Entropy and its introduction

It is essential to know entropy to understand the 2nd law of thermodynamics. The letter ‘S’ represents the extent of randomness in a system. Whether entropy is an object of the state depends on the values of the initial and final system states. We can write the expression for entropy as:

ΔS = Sf– Si 

where ΔS is the change in entropy, Sf is the entropy of the system’s final state, and Si is the system’s initial state.

What does the second law of thermodynamics state?

The second law of thermodynamics states that

In a reversible process, the entropy of the system and surroundings collectively remains constant, whereas the net entropy of the system and the surroundings increases in an irreversible reaction.

All reactions or changes occurring in nature are irreversible. Therefore, the ΔS of the universe cannot be zero. Thus, the second law of thermodynamics states that the universe’s total energy remains constant, but the entropy gradually increases.

Gibbs free energy equation

For describing the spontaneity of a system, the two most essential functions that need to be considered are:

  1. Helmholtz free energy function/Work function/A
  2. Gibbs free energy/thermodynamic potential/G

Based on these two functions, we can form the following relations.

A = U – TS ….. (i) 

G = H – TS …. (ii)

where,

U = internal energy (SI unit: joule)

T = temperature (SI unit: kelvin)

S = entropy (SI unit: joule/kelvin)

By combining these two equations and considering the first and second laws of thermodynamics, we can write Gibbs free energy equation as:

ΔG = ΔH – TΔS ….. (iii) 

or, -ΔG = Wrev – PΔV.…. (iv)

where,

P = pressure (SI unit: pascal)

V = volume (SI unit: m3)

-ΔG represents the network where G is the Gibbs free energy function in this equation. In an isochoric process, ΔG = ΔA provides constant volume. 

Here, ΔA represents the product of pressure and constant volume as expressed in equation (ii).

Classification of chemical reactions based on Gibb’s free energy

Gibb’s free energy is mostly considered for classifying the chemical reactions into three parts that have been discussed below.

  1. When ΔG > 0, Gibb’s free energy increases during the chemical reaction. Therefore, it is considered a non-spontaneous or non-favourable reaction.
  2. If ΔG = 0, it means that the entropy and enthalpy of the system have attained a state of thermal equilibrium.

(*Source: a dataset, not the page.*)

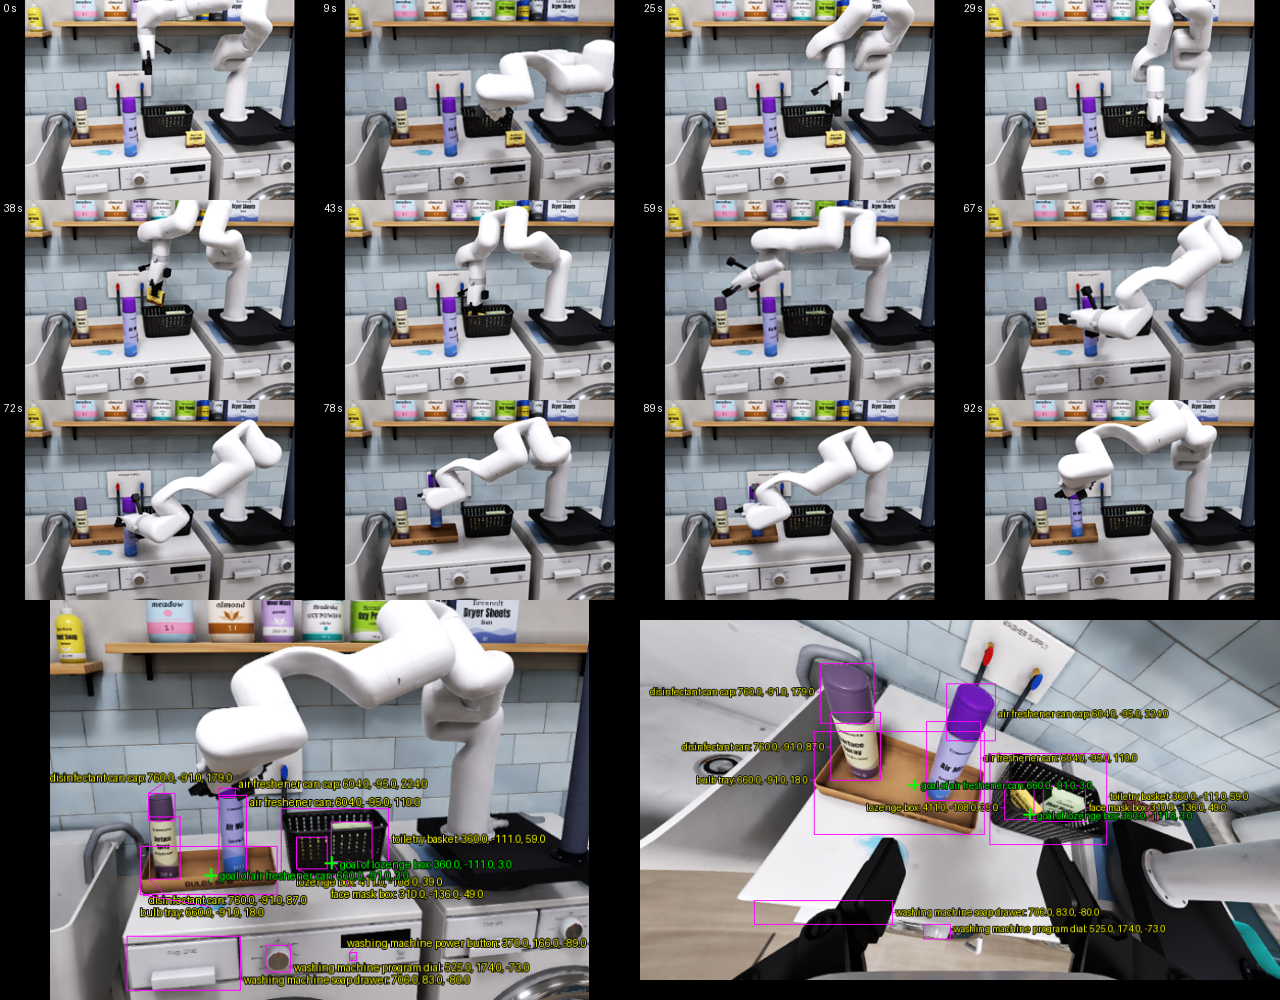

Therefore, the rate of heat absorption is equal to the rate of heat loss.
  3. When ΔG < 0, it means that the system’s total free energy is negative, which relates to the fact that a spontaneous reaction will have negative enthalpy.

Conclusion

After gaining knowledge on the second law of thermodynamics, one can describe spontaneity and randomness and use this theory for real-life examples. The second law holds utmost importance over the first and third law of thermodynamics as it defines the randomness and feasibility of a chemical or physical process in a system. Furthermore, it describes the flow of energy or its source.